Os sistemas judiciário e penal entraram em colapso, o que os transformaram num retroalimentador da violência. Como não havia capacidade para julgar tanta gente e as unidades prisionais sem condições de acomodar aquela massa humana, quem abria mão do direito de se armar para fazer justiça com as próprias mãos não teve outra alternativa a não ser entrar na dança, o que gerou mais violência, mais morte e mais gente esperando vaga para ser presa.
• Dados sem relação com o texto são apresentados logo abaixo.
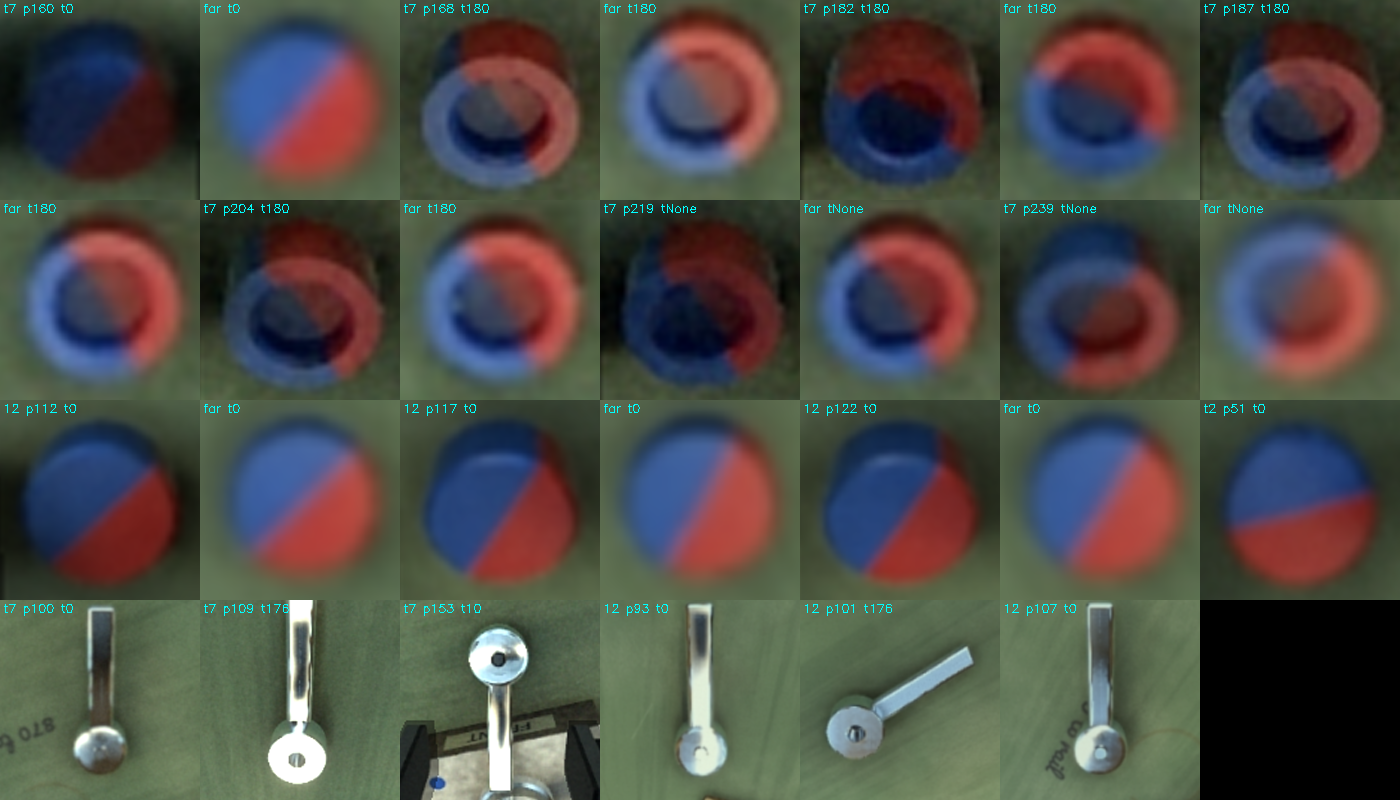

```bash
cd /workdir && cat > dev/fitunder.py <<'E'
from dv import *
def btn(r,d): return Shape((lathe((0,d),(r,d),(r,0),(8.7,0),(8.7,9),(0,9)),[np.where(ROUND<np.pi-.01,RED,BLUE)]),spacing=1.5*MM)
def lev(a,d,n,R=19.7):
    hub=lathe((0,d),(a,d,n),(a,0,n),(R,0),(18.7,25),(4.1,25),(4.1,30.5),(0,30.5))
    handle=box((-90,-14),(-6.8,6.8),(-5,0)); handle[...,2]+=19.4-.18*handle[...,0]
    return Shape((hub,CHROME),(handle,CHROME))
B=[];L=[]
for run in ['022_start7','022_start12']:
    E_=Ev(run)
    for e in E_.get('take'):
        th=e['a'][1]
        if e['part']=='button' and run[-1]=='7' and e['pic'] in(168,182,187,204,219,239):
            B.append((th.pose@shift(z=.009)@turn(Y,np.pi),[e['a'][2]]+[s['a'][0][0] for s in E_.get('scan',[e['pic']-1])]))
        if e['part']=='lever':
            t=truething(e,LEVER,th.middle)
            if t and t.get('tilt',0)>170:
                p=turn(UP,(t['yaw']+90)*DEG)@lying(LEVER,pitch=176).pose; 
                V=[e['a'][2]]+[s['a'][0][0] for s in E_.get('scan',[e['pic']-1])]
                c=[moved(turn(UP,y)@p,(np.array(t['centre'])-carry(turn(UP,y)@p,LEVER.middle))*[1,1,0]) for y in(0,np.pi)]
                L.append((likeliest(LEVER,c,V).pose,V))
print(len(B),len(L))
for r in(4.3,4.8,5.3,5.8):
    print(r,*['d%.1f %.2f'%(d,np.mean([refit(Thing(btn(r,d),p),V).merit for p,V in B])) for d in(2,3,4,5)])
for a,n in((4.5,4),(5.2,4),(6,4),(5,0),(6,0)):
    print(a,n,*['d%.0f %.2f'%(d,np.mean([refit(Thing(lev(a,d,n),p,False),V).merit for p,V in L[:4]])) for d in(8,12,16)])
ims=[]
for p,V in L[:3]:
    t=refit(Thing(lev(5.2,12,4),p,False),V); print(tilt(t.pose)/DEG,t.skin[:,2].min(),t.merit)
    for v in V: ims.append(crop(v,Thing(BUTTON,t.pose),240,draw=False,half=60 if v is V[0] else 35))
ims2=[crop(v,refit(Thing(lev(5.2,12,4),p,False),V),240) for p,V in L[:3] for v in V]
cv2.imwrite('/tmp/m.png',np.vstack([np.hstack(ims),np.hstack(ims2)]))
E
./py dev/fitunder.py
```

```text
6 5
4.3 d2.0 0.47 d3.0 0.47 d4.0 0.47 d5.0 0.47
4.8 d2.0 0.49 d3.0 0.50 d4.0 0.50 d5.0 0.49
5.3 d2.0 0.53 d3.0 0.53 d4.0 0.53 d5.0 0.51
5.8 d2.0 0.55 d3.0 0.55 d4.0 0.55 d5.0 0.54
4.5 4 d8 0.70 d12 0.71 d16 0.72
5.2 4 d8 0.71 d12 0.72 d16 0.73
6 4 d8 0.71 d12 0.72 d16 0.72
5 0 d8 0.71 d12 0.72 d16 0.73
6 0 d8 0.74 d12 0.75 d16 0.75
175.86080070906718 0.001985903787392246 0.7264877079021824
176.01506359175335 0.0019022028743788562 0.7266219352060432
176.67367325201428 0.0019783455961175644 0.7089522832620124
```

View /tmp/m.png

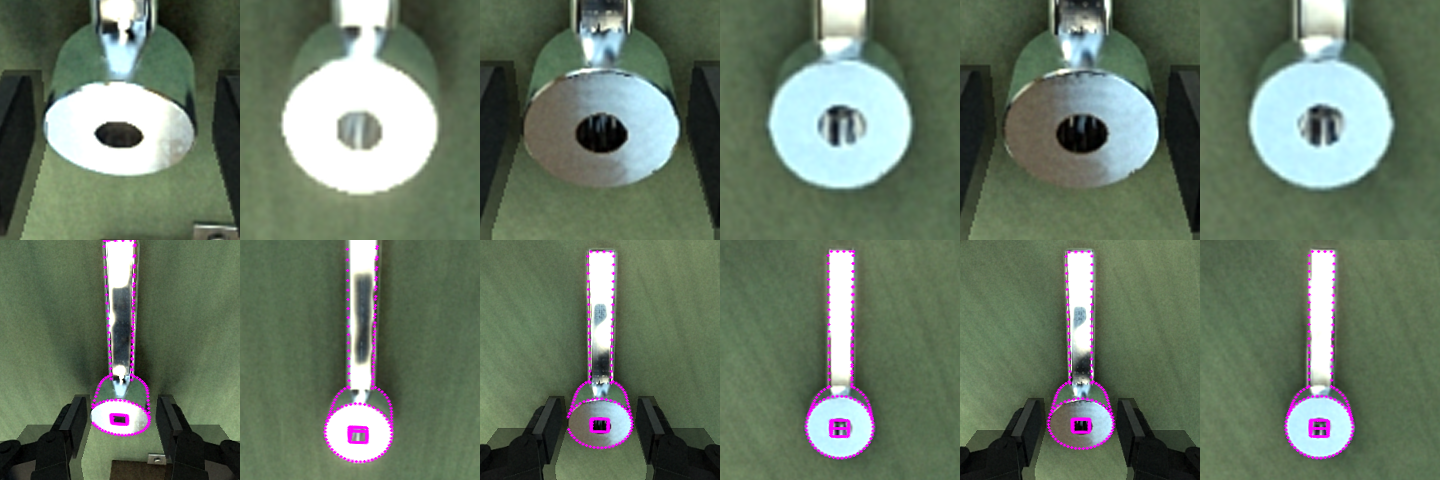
Uma das soluções encontradas pelo governo foi esvaziar o arquipélago de Fernando de Noronha a retroceder de ponto turístico a prisão, como inclusive foi utilizado entre 1737 e 1939. Além de poder isolar mais gente, a ordem era para constantes chacinas de presos, o que levou o País a dezenas de sanções na Organização das Nações Unidas.

Apesar do início nada promissor, Martim tinha uma fatia considerável da população nas mãos. Prontos a repetir os discursos do líder, o terço fiel conseguiu garantir mais um segundo mandato. À base da força dessa fatia já um pouco mais encolhida, mas com os tentáculos estendidos a todas as polícias militares do país, ele propôs uma emenda constitucional que daria ao povo o direito de escolher se ele poderia disputar uma terceira empreitada. A campanha do que ficou chamada pela oposição de PEC da Ditadura passou, assim como já havia passado antes a proposta de retorno do voto manual.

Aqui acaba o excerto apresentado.